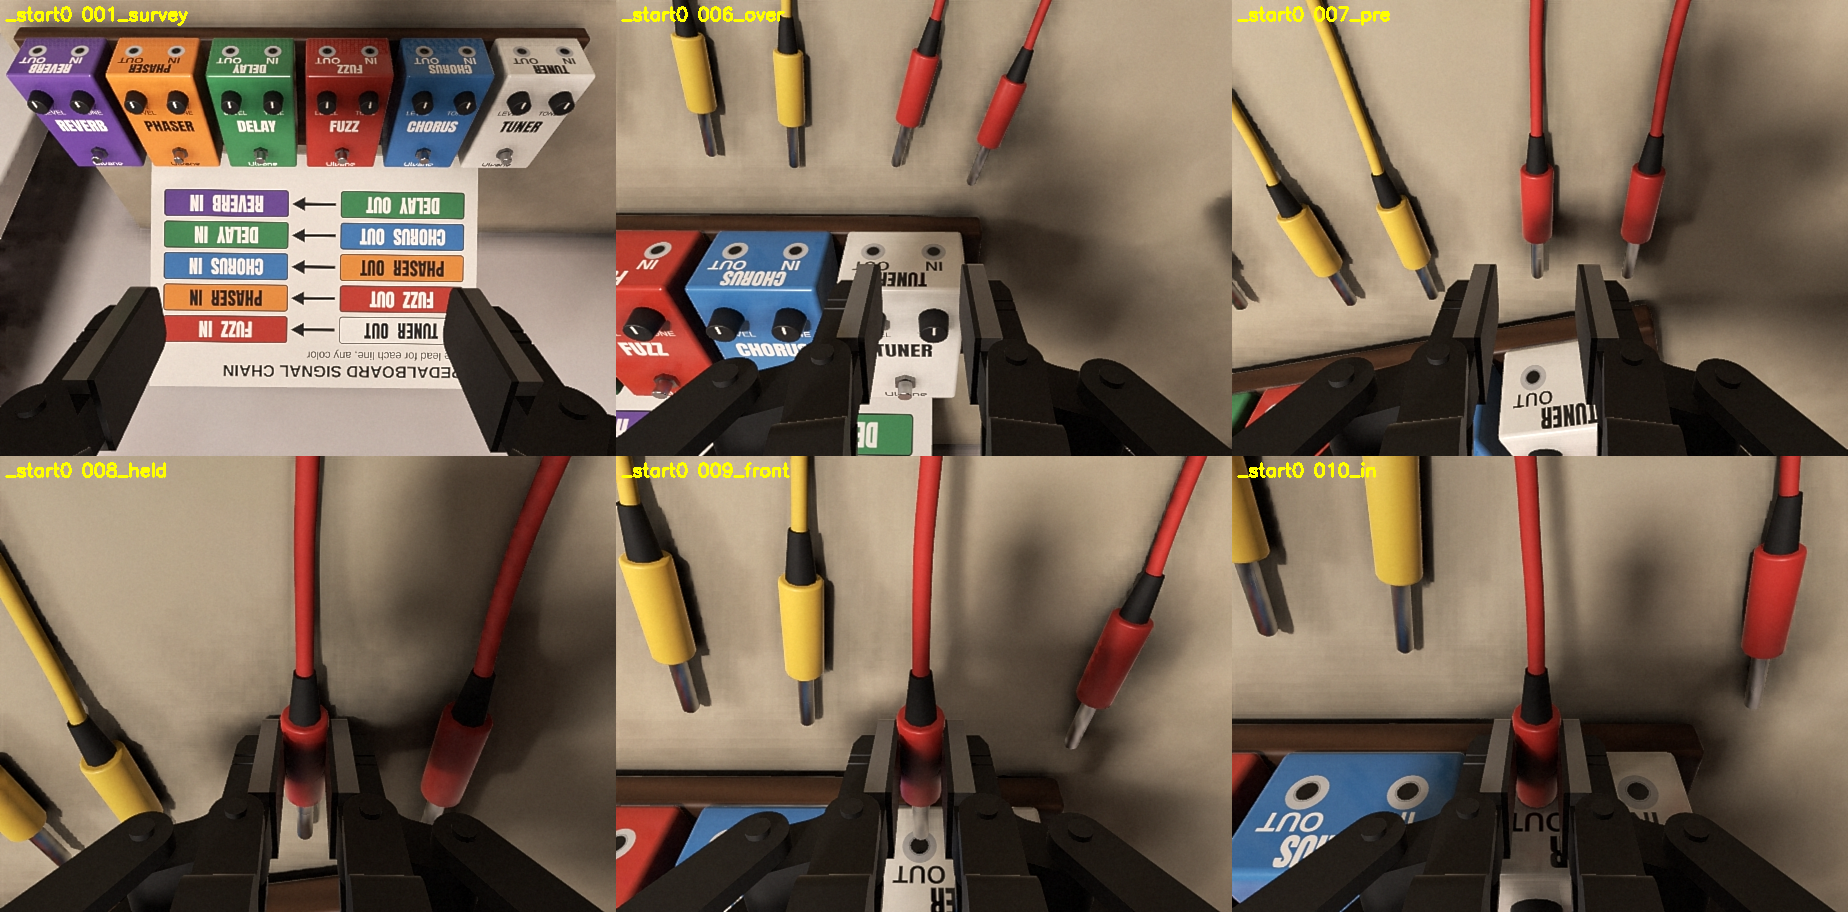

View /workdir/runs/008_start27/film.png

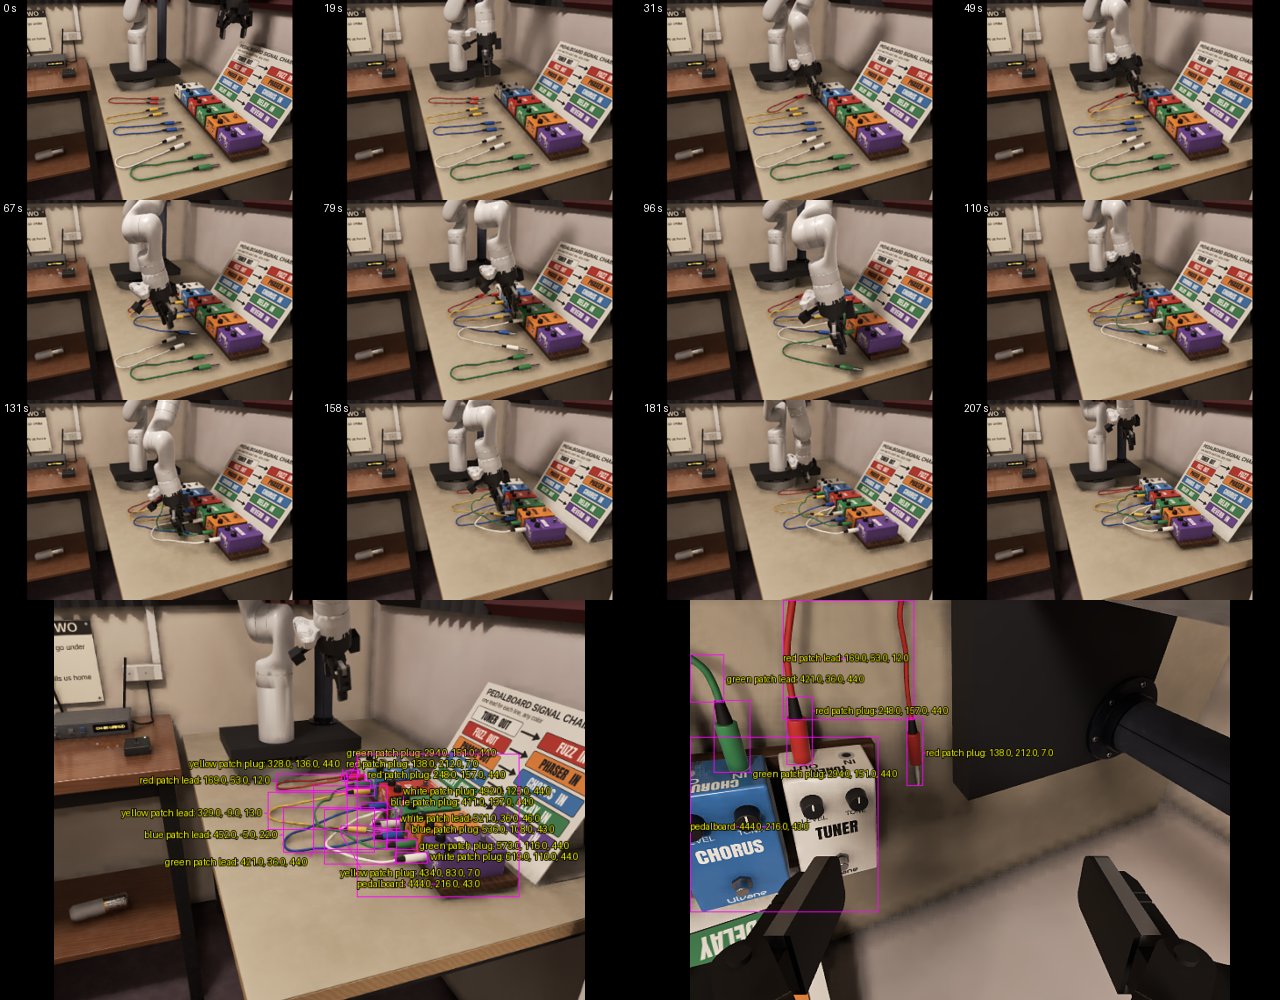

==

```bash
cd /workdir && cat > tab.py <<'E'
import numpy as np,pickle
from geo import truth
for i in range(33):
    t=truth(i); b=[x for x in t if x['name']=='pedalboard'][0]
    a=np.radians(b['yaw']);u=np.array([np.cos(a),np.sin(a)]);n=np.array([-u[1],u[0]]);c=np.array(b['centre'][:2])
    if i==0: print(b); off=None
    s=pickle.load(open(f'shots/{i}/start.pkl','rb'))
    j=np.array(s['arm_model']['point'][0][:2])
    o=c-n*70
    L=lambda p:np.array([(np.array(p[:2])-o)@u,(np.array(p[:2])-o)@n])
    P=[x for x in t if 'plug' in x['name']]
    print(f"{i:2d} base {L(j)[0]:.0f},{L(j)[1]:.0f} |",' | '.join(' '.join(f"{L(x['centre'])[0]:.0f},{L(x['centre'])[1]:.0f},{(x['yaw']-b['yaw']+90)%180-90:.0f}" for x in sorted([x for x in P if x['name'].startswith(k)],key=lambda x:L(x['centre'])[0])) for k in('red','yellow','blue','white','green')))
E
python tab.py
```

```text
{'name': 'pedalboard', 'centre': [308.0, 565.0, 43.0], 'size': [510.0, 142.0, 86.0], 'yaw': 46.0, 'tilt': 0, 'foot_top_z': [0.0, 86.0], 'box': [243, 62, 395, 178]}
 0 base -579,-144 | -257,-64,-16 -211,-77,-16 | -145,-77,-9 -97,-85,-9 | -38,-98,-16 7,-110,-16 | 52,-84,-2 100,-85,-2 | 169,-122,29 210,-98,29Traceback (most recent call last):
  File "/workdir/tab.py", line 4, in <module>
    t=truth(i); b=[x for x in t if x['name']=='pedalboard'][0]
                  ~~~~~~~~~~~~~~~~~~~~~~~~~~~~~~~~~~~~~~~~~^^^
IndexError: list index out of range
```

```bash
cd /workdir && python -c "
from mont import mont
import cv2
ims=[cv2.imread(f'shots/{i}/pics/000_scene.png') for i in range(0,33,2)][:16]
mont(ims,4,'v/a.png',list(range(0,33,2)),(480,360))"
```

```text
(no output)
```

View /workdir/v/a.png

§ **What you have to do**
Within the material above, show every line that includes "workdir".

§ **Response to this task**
View /workdir/runs/008_start27/film.png
cd /workdir && cat > tab.py <<'E'
  File "/workdir/tab.py", line 4, in <module>
cd /workdir && python -c "
View /workdir/v/a.png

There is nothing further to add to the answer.